Armed groups around the world use trade of minerals to finance their activities, and these "blood-minerals" end up in products such as our mobile phones, computers, fridges or washing machines. Even though the United Nations has well recorded evidence of those mines used to promote violence, in many cases with workers treated as slaves, there is no international law to trace the origin of these minerals*.

The European Union is currently considering a European system to reduce the financing of armed groups and security forces through mineral proceeds in conflict-affected and high-risk areas. The Commission proposal for such a system was considered for the first time yesterday by the committee on development in the European Parliament. The Group of the Socialists and Democrats successfully pushed for a more ambitious and mandatory law to make sure that four "conflict minerals" - tin, tantalum, tungsten and gold - will not be used in products sold in Europe.

The S&D Group will continue to lead the fight for mandatory legislation in the Parliament when this report is voted by the international trade committee and also by the plenary of the Parliament, making sure that the list of conflict-minerals will be enlarged in the future to regulate any mineral that fuels a conflict and human rights abuses.

S&D spokesperson on the conflict minerals, Marie Arena MEP, said:

"The compromise reached yesterday by the development committee is an extremely important step in the right direction. With a binding regulation for the whole supply chain, the EU will become a world leader in the fight against conflicts fueled by natural resources and will show that trade policies are consistent with its goals of development and peace in the world. The committee on international trade must now take the result of yesterday's vote seriously."
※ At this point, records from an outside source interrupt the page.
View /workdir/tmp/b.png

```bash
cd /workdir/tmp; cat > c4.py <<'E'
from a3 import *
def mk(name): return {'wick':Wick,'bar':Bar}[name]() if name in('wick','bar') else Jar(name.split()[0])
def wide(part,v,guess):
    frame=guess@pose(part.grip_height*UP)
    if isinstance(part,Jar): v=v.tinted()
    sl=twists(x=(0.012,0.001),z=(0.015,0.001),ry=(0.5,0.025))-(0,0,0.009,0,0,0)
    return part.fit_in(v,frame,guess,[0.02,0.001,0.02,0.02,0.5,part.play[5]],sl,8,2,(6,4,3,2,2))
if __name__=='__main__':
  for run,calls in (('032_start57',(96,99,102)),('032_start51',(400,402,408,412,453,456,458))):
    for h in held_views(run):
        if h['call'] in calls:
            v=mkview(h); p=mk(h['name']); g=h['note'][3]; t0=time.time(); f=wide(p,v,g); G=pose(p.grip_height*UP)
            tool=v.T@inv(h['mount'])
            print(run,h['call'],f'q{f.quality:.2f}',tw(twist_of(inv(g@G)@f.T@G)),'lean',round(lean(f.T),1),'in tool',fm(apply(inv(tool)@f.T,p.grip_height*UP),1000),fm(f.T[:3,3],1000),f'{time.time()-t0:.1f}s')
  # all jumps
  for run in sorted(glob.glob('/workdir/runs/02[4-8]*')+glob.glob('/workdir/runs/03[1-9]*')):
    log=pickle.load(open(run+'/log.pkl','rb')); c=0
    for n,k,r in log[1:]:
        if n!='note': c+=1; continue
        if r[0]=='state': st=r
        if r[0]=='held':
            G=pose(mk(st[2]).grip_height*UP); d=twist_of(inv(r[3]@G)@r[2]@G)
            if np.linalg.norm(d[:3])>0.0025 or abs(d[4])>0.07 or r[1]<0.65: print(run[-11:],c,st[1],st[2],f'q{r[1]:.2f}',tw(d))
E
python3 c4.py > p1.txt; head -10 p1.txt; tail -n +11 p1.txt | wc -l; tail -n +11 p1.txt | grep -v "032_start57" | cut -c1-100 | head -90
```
S&D spokesperson on conflict minerals in the development committee, Seb Dance MEP, said:

"Many consumers would be horrified if they knew how and from where some of these minerals come from. We don't want to lay the blame with consumers, instead we want to clean up supply chains so that consumers and EU businesses alike know they are not fuelling a bloody war in some far flung corner of the world.

"The unanimous indicative vote yesterday sends a strong message that human rights and development cooperation must be at the heart of all our laws. A strong binding piece of legislation is a win-win situation for developing countries, for consumers and for all European companies."

* The OECD adopted in 2011 the Due Diligence Guidance for Responsible Supply Chains of Minerals from Conflict-Affected and High-Risk Areas (OECD Due Diligence Guidance) and the United States adopted in 2010 the Section 1502 of the US Dodd-Frank Wall Street Reform and Consumer Protection Act. Both are voluntary schemes and limited in their scope.